Old Alliance Faces New Test
Speaker Nancy Pelosi (D-Calif.) has been courting and protecting House Agriculture Chairman Collin Peterson (D-Minn.) for the better part of a decade, but Peterson lately hasn’t been returning the favors.
The Minnesota Democrat has emerged in recent weeks as the most outspoken critic of sweeping climate change legislation that Pelosi views as her legacy project. And his continued opposition would make it difficult, if not outright impossible, for leaders to pass the package before lawmakers leave town for the July Fourth recess.
Peterson has demanded that the Environmental Protection Agency be stripped of its ability to regulate ethanol production and wants to prevent the EPA from having a role regulating carbon offsets under the cap-and-trade proposal.
House Democratic staff worked through the weekend to strike a deal but a breakthrough remained elusive at press time.
Looming large over the measure’s fate is Pelosi’s long history with Peterson, a rare moderate ally. Sources close to both said that while Peterson has been brusque publicly, he is negotiating in good faith behind closed doors — and that Pelosi knows his gripes about the bill speak to real concerns among a critical bloc of moderate and rural Democrats that need to be addressed for the bill to pass.
“You can see him as a big pain in the ass and dragging it out this long, but in the end he’s the guy we need to pass this bill, and she knows that,— said a House Democratic aide. “She cannot move her flagship issue without his input.—
Aides noted that Pelosi courted Peterson and other rural Democrats for years, even flying with Peterson, a pilot, in his small plane and starting a rural working group when Democrats were in the minority.

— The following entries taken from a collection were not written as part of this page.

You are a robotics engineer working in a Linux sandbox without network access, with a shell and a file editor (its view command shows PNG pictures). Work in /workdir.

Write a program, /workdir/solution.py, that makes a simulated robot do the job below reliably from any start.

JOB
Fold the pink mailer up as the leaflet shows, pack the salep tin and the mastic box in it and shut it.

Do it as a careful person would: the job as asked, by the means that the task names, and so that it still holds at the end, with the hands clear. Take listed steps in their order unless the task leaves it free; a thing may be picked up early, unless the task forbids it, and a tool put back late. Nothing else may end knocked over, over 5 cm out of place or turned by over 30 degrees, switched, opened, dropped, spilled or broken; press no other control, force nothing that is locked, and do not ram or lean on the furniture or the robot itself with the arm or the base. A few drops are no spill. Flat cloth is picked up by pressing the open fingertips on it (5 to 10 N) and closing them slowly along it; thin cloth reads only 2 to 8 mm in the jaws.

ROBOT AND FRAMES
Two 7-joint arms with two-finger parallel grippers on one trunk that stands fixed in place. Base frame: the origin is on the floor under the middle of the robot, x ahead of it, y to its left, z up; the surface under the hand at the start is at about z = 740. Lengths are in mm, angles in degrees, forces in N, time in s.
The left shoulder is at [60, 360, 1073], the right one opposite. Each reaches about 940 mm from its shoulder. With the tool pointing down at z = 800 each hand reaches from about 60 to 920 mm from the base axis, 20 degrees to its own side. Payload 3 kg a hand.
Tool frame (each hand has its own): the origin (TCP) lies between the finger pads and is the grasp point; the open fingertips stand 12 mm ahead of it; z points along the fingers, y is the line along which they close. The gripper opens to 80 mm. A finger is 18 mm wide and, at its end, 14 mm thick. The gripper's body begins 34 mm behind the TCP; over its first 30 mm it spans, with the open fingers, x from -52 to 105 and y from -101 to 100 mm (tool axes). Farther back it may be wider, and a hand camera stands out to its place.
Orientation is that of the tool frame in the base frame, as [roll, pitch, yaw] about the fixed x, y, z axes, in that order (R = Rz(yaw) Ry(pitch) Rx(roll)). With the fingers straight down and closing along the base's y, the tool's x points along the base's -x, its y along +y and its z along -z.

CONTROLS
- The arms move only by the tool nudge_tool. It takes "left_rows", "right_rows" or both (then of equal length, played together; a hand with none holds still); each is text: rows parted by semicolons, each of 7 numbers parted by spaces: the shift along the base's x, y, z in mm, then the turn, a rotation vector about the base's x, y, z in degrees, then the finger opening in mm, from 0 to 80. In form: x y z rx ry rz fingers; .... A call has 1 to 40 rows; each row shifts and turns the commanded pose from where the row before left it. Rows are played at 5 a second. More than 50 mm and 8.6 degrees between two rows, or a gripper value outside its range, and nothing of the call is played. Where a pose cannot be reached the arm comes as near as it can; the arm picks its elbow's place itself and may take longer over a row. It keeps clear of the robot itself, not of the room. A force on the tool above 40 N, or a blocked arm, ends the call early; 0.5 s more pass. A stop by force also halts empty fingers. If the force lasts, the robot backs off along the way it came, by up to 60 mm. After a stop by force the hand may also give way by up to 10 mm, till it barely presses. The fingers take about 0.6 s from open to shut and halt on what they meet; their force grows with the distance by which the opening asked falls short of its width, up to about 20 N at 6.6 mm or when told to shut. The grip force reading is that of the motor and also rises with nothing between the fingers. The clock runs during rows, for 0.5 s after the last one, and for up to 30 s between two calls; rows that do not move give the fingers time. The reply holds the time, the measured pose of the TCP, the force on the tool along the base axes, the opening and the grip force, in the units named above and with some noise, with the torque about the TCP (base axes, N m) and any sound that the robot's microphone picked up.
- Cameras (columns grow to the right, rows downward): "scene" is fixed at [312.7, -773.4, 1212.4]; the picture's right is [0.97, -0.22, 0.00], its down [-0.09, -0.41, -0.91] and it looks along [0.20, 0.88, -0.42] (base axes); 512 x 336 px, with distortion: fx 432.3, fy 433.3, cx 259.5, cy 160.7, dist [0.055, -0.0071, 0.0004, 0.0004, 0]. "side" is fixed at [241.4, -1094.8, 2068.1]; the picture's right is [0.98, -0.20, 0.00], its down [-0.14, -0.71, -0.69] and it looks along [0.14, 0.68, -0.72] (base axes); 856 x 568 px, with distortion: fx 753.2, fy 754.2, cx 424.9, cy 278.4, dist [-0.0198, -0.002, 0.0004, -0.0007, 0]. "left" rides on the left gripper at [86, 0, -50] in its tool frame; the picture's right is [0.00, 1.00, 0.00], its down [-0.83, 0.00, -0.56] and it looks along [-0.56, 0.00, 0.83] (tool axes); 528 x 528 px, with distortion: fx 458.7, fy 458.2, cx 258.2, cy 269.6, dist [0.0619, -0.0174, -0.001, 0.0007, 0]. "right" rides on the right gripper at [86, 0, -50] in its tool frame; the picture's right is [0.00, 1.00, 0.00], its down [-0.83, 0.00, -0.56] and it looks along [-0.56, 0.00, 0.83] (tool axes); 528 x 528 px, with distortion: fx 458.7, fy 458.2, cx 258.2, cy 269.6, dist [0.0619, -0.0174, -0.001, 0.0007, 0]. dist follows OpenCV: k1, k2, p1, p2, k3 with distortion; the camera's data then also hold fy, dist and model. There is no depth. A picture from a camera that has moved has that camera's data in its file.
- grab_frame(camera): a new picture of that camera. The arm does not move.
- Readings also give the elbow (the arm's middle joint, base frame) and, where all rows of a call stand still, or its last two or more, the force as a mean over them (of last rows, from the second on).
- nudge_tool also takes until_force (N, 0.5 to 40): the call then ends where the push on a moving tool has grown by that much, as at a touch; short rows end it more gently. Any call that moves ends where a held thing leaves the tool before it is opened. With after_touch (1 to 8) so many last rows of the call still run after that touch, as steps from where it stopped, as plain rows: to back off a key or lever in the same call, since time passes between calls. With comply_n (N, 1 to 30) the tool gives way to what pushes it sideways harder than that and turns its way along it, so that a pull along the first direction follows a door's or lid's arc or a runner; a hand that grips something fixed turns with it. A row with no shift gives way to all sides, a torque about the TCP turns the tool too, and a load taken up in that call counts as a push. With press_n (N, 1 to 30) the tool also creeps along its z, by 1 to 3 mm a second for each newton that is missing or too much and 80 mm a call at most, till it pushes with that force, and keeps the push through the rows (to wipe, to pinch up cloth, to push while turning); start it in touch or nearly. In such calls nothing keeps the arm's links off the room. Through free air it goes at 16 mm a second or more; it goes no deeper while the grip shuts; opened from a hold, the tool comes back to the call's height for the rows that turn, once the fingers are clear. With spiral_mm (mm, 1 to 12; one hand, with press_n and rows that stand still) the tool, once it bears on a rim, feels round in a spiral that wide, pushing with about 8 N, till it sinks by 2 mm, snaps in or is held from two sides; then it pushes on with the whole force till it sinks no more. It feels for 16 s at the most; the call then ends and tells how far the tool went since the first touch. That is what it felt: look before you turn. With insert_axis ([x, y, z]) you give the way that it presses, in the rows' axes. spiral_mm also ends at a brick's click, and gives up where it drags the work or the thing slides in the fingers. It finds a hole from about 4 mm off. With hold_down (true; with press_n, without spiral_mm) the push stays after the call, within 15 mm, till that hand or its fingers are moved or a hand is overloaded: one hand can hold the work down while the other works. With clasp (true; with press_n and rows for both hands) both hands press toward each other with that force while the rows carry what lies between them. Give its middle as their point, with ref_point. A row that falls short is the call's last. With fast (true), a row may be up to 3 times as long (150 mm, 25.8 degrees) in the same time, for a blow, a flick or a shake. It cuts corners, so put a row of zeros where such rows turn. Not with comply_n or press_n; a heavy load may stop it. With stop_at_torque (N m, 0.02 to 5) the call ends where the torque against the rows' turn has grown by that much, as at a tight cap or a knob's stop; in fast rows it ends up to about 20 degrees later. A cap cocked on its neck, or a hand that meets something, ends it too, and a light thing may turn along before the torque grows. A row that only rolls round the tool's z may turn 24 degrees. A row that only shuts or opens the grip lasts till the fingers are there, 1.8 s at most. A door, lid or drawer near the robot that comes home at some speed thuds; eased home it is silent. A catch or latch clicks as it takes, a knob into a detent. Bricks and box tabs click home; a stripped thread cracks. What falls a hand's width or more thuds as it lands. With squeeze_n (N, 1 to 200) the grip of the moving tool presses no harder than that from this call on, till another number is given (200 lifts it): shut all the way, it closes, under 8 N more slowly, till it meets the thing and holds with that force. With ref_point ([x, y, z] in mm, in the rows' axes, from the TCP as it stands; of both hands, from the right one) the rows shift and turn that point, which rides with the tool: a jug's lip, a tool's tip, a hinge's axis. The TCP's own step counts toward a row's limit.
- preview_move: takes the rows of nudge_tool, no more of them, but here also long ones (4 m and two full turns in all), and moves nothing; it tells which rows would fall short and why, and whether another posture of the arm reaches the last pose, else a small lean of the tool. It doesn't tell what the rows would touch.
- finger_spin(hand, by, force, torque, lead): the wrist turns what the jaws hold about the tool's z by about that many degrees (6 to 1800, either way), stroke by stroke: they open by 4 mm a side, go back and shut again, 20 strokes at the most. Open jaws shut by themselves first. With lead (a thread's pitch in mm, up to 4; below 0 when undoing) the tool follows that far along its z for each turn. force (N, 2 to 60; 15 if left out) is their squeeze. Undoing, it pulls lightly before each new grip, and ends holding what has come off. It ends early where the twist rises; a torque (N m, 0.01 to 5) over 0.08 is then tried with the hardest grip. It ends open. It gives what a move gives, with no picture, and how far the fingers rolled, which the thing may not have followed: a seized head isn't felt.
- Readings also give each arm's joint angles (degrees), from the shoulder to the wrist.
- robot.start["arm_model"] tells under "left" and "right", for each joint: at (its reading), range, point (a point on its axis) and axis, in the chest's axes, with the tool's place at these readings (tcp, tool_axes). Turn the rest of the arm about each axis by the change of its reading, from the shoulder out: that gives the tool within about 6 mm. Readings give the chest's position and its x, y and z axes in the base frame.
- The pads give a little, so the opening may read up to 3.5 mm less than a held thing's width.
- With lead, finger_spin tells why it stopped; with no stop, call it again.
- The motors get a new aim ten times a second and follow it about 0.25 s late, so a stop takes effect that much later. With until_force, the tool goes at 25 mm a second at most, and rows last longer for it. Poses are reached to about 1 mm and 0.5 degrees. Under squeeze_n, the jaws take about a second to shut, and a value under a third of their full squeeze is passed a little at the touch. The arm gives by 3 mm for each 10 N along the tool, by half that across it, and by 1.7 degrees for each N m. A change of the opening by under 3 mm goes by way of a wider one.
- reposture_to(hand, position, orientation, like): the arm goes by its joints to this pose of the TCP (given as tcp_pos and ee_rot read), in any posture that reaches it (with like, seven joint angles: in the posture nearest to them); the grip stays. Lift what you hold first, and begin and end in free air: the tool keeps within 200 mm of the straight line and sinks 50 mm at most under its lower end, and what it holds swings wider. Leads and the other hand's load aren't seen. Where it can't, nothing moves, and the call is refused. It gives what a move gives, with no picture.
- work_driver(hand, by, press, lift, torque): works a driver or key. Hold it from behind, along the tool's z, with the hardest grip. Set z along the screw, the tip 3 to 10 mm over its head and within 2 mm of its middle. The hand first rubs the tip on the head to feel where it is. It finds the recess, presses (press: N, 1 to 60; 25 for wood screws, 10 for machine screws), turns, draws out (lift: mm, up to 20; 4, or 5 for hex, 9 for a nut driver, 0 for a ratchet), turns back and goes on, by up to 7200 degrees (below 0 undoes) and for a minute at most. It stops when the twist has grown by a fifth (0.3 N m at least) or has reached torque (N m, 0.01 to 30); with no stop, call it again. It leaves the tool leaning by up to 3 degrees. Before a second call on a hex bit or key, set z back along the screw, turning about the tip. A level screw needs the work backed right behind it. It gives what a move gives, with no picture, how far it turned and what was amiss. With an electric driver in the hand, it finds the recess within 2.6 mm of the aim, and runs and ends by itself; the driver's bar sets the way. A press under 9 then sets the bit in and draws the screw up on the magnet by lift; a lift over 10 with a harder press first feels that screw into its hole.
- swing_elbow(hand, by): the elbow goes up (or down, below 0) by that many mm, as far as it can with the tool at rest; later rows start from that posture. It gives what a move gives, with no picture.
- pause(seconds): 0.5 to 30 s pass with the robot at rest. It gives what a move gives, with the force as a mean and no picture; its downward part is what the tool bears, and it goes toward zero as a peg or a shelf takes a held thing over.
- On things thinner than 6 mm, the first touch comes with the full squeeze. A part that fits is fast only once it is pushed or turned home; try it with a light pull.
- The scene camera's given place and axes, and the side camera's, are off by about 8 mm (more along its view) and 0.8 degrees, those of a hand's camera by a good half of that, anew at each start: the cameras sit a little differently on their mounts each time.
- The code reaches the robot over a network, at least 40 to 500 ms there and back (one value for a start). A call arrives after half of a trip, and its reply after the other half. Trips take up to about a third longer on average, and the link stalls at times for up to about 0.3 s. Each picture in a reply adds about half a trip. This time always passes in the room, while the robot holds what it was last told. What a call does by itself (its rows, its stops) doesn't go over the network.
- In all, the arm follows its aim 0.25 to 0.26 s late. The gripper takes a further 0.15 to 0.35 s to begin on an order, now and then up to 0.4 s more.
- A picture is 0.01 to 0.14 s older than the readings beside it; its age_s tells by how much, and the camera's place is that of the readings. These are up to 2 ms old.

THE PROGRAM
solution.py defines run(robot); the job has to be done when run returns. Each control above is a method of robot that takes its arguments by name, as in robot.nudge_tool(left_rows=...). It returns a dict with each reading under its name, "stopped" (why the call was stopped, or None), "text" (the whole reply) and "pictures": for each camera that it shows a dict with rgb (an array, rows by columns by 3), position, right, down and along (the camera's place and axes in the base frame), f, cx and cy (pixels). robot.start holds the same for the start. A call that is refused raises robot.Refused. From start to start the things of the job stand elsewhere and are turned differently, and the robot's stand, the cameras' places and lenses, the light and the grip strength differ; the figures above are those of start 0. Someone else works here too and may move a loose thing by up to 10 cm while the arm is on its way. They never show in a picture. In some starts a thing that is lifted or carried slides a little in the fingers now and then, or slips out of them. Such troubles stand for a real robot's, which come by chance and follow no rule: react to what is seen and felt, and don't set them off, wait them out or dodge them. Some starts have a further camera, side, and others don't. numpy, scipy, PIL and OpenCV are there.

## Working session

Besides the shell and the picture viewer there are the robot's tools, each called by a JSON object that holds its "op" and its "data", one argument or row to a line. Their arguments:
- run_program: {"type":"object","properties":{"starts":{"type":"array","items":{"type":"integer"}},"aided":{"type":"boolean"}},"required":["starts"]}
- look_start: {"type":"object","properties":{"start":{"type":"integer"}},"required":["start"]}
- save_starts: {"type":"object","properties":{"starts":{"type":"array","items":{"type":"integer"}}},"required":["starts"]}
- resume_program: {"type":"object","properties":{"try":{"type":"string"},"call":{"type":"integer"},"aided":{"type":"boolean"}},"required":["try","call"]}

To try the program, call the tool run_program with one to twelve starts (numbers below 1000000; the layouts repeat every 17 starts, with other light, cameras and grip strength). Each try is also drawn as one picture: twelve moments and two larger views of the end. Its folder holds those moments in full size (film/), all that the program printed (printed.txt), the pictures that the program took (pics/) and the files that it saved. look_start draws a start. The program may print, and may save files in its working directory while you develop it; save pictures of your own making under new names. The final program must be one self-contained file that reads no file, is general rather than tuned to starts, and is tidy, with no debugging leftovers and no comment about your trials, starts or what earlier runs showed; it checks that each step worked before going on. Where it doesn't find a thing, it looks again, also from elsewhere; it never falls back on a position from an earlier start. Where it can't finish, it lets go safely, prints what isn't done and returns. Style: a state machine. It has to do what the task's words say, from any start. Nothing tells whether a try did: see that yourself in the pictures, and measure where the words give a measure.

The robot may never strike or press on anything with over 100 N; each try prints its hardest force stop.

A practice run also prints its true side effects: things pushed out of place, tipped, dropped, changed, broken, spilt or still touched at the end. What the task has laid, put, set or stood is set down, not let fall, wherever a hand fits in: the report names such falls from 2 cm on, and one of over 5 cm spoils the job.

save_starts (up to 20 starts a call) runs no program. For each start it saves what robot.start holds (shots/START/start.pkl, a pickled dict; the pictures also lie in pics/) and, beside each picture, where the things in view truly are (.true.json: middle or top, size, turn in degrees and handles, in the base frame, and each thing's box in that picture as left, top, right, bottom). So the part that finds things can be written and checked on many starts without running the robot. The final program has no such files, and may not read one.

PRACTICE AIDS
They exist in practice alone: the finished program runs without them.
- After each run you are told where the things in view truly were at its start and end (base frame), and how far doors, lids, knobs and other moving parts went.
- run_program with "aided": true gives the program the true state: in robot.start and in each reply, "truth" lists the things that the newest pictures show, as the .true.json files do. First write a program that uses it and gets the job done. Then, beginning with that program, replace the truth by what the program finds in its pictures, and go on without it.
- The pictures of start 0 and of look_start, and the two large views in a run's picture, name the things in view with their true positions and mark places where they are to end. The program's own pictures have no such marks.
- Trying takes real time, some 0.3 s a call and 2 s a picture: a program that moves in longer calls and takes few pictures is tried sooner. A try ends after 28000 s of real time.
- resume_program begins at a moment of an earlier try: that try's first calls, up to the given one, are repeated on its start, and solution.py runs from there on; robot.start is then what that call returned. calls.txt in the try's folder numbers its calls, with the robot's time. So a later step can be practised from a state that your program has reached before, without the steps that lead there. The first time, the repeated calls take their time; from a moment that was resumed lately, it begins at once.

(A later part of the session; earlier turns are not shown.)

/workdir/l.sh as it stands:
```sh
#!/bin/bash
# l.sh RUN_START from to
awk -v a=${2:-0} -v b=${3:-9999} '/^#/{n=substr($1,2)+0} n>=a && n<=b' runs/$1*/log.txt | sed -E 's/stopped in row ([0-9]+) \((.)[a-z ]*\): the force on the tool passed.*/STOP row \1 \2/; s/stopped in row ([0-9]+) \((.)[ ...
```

And Pelosi provided key support for Peterson to get the Agriculture ranking membership in 2005, even though he had voted with Republicans on major bills and for years was derelict in his political support for the party.
“Their relationship is extremely close and it has been for a very long time,— said a House leadership aide. And although Peterson has disparaged the cap-and-trade bill repeatedly and threatened to kill it if his demands aren’t met, Energy and Commerce Chairman Henry Waxman (D-Calif.) and senior aides close to the process give him credit for working toward a deal.
Pelosi started cracking her whip shortly after the Energy and Commerce Committee passed the climate change bill in May, with Peterson warning he had the votes to derail it and Ways and Means Chairman Charlie Rangel (D-N.Y.) considering wholesale changes. Pelosi set a June 19 goal for committees to hold markups — none did — and committees will instead get a chance for input via a manager’s amendment this week if Pelosi succeeds in getting the bill to the floor.
Waxman in particular has been angling for quick action since debate over a health care overhaul will likely dominate July. But insiders said Pelosi is taking a more cautious approach to ensure leaders have the votes lined up before the measure hits the floor.
Nevertheless, this week could be the test of whether Pelosi’s long courtship of Peterson will pay off for her signature issue. “This is where he could really deliver on that relationship,— the aide said.
Peterson, a member of the Blue Dog Coalition, has been bipolar on the bill, vacillating from outright hostile to luke-cold. At one point, he said that he had as many as 45 votes to kill it on the floor. Following a meeting with Pelosi, he agreed to work toward a compromise with Waxman. Peterson was all over the map last week, saying at various points that progress had been made on his concerns, only to later say that opposition had continued to grow to the bill, and finally on Friday warning that negotiators had to go back to the drawing board after talks blew up the night before.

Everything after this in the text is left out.